Согласно древнейшим литературным обработкам этой легенды, вышедшим из рук представителей ученой элиты древнего Китая, Ткачиха была дочерью Небесного правителя, которая день и ночь усердно ткала «небесное покрывало» из обычной пряжи. Пожалев свою трудолюбивую дочь, царь Небес выдал ее замуж за Небесного пастуха, жившего на другом берегу Небесной реки (т. е. Млечного Пути). Однако, став мужем и женой, Ткачиха и Пастух забыли о своих обязанностях (в некоторых фольклорных вариантах легенды говорится о том, что Ткачиха и Пастух, вместо того чтобы надзирать, подобно всем небожителям, за людьми, «смотрели друг на друга и смеялись»). Разгневанный владыка небесного царства разлучил влюбленных и разрешил им видеться лишь раз в году — в ночь на 7-е число 7-го месяца.

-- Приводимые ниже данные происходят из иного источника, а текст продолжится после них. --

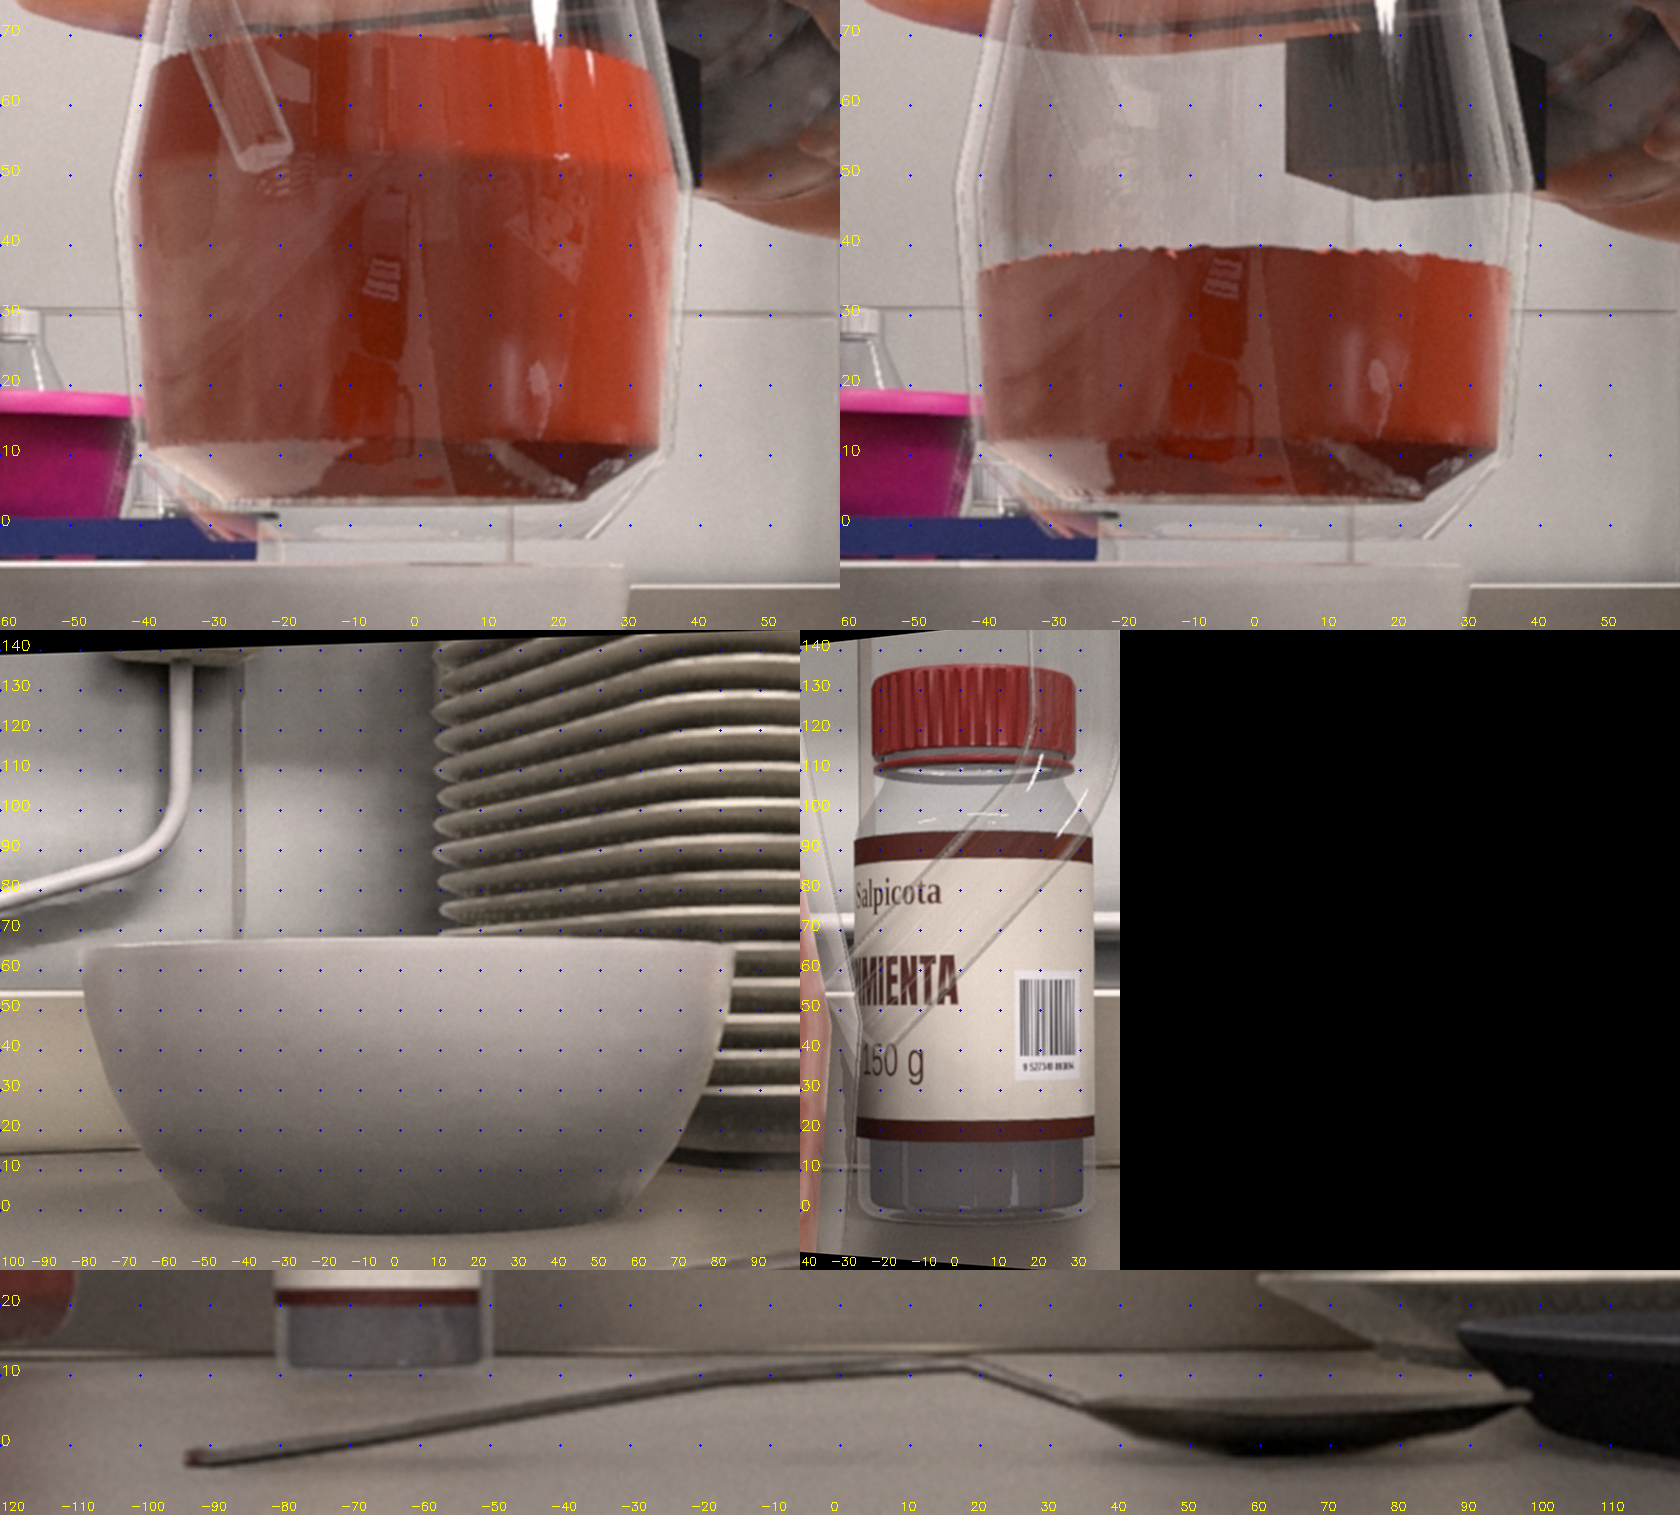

В некоторых вариантах легенды годичная разлука Ткачихи и Пастуха объявляется результатом недоразумения, что косвенно снимает с Небесного правителя вину за страдания дочери, и тот оказывается не столь уж суровым отцом. В них говорится, что Небесный владыка разрешил влюбленной паре встречаться раз в семь дней, но сорока, которой было поручено передать этот приказ, все напутала и назвала датой свидания лишь один день в году — 7-й день 7-го месяца. Во всяком случае, именно сороки, как издавна верили в Китае, в ночь на 7-е число сооружали из своих хвостов мост через Небесную реку, по которому шел Пастух на свидание к своей возлюбленной. Считалось, что в Канун седмицы на земле не должно было остаться ни одной сороки, ибо все они улетели на небо воздвигать свой мост через Небесную реку — поверье, которое когда-то, возможно, имело отношение к осенним перелетам птиц. Впрочем, если в Канун седмицы выдавалась ненастная погода, Небесная река становилась слишком бурной, и Пастух не мог переправиться на другой берег. Дождь, выпадавший в эту ночь, считался слезами несчастных влюбленных, которые не могли соединиться [Groot de, 1886, с. 439].
В китайском фольклоре существует множество вариантов легенды о Ткачихе и Пастухе. Так, версия, распространенная в г. Чаочжоу (провинция Гуандун), изображает Ткачиху и Пастуха небожителями, которые, встретившись однажды в заоблачном мире, не стали скрывать свои чувства и, вместо того чтобы пройти мимо с опущенной головой, «улыбнулись друг другу в лицо». Разгневанный дерзким поведением юных богов, Небесный правитель низверг их на землю, где они родились двоюродным братом и сестрой по матери. Достигнув брачного возраста, они поженились, однако юноша тут же уехал торговать на чужбину. Жена стала упрашивать его отца вернуть ей мужа, и тот послал слугу сообщить юноше, что он может видеться с женой каждые семь дней. Однако слуга по нерасторопности назвал датой свидания единственный день в году — Канун седмицы. И даже впоследствии, когда Небесный владыка взял влюбленных обратно на Небо, Пастух, как почтительный сын, не посмел ослушаться приказа земного отца [Гуандун, 1972, с. 451].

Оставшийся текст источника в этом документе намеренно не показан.